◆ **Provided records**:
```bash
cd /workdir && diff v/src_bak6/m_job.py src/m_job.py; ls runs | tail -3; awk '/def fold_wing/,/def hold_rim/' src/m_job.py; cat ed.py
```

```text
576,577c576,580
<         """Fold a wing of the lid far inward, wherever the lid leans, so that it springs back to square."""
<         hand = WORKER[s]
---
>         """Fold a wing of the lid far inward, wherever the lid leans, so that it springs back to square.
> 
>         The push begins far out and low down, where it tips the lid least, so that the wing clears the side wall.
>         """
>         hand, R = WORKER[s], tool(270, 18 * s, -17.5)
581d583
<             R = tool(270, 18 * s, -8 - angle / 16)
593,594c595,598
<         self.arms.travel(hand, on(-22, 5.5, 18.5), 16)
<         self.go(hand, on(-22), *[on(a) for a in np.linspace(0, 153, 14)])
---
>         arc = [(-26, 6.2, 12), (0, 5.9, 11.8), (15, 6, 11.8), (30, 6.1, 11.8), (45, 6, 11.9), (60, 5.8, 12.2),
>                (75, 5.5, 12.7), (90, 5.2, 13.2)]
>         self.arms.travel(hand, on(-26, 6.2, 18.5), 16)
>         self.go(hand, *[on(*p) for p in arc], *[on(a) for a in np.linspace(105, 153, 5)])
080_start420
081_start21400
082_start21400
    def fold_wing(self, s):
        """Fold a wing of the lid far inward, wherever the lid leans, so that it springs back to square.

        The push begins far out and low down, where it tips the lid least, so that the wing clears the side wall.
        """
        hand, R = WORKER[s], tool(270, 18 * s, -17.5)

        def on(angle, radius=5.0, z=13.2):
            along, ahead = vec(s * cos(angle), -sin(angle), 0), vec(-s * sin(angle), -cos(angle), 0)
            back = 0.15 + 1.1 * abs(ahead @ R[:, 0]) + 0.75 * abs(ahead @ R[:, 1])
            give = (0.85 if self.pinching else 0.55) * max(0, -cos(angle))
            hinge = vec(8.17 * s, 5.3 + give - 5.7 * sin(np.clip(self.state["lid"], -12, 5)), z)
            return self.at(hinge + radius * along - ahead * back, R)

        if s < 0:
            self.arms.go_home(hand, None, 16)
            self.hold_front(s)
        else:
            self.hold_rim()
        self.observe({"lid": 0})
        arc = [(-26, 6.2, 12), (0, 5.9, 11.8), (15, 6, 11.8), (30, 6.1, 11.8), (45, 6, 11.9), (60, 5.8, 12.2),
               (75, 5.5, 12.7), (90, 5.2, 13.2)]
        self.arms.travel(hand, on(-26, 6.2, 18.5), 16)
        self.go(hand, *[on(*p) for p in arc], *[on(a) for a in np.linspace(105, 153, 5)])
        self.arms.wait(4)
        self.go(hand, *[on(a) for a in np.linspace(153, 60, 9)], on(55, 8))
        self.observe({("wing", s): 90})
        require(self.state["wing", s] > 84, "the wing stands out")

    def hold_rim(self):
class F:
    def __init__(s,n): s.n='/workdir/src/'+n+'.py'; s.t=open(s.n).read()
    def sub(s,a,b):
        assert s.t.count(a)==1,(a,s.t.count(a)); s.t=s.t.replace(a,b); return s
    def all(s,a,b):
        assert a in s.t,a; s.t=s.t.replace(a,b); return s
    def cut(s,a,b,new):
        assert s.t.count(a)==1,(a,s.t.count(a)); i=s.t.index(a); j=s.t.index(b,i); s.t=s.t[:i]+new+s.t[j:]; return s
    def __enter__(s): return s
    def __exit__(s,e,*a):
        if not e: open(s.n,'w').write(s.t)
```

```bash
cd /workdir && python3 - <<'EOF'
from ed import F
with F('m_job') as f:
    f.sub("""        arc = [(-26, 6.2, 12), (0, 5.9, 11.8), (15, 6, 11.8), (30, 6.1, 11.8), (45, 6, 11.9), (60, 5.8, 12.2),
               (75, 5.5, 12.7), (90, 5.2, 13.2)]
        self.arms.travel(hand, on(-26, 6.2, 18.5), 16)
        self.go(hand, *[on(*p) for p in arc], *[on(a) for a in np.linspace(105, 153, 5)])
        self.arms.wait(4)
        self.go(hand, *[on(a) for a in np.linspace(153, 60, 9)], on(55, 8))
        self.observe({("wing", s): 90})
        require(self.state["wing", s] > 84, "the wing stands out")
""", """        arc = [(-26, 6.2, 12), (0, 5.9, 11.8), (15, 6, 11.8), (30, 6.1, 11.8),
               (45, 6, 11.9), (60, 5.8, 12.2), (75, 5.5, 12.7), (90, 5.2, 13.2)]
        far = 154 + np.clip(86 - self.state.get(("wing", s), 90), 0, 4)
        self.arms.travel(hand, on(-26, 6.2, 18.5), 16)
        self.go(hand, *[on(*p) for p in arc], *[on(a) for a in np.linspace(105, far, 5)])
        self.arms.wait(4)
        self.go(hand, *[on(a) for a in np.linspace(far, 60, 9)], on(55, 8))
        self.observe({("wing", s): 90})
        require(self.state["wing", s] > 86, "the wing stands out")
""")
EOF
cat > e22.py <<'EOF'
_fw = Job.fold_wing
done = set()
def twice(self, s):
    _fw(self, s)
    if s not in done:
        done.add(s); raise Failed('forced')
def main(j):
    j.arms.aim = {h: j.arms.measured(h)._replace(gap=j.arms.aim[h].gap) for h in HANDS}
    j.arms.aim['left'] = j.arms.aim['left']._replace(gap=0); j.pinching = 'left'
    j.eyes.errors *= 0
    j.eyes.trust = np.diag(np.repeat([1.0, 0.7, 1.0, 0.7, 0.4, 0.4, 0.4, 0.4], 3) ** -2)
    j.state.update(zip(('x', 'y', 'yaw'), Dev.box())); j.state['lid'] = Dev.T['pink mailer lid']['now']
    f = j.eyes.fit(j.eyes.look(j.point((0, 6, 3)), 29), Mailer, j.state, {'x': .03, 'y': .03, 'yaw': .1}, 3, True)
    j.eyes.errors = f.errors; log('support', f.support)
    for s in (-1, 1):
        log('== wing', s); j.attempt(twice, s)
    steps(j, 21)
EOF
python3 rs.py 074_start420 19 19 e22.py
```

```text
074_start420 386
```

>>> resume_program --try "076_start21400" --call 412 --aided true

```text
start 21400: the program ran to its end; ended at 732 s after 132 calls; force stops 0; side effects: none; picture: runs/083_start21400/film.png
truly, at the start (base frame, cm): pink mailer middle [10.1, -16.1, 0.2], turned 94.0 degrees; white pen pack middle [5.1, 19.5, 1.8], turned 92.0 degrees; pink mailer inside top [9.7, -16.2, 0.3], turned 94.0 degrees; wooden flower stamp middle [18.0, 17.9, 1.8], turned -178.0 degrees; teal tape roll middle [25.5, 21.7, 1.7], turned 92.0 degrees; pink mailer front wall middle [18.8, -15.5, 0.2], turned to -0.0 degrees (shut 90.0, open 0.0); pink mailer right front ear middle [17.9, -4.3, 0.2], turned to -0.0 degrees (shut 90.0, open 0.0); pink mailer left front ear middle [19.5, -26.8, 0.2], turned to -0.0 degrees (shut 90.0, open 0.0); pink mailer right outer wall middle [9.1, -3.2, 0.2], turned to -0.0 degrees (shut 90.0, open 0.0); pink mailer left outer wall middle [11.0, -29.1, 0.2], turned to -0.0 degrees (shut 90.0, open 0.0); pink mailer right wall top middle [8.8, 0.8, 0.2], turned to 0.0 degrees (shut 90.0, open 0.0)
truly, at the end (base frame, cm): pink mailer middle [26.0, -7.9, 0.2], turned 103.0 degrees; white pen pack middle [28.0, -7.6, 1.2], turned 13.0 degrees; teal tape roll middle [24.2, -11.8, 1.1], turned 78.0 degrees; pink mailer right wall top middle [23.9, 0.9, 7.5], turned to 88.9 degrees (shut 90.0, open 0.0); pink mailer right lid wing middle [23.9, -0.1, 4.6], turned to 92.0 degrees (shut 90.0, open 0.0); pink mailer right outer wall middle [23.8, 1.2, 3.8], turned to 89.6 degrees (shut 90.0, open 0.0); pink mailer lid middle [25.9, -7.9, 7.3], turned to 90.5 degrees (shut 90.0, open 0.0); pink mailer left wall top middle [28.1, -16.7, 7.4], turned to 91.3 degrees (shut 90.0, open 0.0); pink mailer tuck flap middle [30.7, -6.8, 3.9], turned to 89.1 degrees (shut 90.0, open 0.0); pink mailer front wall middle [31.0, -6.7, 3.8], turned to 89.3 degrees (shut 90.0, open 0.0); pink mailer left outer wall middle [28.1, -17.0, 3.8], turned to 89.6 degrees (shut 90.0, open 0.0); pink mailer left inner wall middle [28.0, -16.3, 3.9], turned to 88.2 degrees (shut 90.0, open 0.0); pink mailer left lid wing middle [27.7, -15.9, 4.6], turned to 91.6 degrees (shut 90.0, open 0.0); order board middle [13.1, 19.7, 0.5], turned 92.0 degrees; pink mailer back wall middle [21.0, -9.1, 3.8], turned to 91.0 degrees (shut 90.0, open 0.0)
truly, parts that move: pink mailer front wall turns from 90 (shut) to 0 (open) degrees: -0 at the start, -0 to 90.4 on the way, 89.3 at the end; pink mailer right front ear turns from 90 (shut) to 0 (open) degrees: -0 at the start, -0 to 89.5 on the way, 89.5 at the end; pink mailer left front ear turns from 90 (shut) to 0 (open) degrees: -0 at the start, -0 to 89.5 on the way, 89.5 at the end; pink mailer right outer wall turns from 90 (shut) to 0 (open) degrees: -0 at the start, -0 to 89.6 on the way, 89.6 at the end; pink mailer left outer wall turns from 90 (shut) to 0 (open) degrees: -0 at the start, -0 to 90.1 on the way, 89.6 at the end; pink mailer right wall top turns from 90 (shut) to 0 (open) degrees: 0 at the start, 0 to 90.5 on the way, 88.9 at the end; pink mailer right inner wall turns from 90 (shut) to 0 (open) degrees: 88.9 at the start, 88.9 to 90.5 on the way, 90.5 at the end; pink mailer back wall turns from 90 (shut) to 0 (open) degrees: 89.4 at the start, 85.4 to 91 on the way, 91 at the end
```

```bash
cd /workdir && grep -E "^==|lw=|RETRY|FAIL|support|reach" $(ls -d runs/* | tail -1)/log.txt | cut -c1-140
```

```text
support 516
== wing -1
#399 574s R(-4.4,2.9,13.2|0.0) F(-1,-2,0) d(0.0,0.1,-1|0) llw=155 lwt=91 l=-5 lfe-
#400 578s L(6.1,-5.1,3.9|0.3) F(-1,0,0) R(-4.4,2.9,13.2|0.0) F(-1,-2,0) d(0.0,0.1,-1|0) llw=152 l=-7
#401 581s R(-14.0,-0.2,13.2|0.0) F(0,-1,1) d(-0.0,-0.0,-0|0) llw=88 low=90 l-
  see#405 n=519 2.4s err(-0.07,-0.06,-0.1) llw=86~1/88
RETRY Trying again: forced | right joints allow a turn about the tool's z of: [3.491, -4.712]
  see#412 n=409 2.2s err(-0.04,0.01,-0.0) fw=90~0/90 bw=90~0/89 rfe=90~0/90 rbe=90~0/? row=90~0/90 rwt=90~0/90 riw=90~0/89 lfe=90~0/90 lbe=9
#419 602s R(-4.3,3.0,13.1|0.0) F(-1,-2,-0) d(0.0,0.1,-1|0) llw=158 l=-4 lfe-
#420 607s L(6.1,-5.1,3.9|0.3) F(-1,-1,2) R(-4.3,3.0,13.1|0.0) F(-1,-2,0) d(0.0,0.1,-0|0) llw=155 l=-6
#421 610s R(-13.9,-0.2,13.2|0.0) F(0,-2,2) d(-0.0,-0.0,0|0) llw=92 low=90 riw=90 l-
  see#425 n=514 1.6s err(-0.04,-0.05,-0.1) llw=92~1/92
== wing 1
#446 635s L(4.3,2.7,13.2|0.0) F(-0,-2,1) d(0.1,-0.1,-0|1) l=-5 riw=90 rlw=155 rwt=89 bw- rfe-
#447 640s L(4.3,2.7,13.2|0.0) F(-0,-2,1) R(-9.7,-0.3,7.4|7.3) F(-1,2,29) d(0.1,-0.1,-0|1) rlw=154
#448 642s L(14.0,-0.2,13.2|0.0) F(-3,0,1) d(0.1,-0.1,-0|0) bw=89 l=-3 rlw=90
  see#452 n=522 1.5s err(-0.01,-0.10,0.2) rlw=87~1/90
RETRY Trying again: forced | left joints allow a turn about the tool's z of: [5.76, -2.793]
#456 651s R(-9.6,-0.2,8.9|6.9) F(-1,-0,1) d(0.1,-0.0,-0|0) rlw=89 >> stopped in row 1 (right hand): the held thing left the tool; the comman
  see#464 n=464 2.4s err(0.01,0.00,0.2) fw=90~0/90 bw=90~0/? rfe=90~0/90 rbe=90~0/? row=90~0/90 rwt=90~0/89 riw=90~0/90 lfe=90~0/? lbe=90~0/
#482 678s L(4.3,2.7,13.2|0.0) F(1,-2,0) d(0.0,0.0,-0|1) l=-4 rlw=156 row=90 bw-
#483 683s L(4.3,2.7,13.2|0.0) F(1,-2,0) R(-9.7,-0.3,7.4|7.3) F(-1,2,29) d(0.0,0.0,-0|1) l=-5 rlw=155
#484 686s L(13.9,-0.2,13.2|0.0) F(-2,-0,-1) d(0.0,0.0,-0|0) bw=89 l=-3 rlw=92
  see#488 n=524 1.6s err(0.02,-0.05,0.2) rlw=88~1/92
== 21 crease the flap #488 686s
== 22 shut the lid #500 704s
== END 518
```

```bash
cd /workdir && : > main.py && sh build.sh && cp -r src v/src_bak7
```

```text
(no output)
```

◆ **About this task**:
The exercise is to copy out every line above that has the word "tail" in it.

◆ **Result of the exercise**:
cd /workdir && diff v/src_bak6/m_job.py src/m_job.py; ls runs | tail -3; awk '/def fold_wing/,/def hold_rim/' src/m_job.py; cat ed.py
cd /workdir && grep -E "^==|lw=|RETRY|FAIL|support|reach" $(ls -d runs/* | tail -1)/log.txt | cut -c1-140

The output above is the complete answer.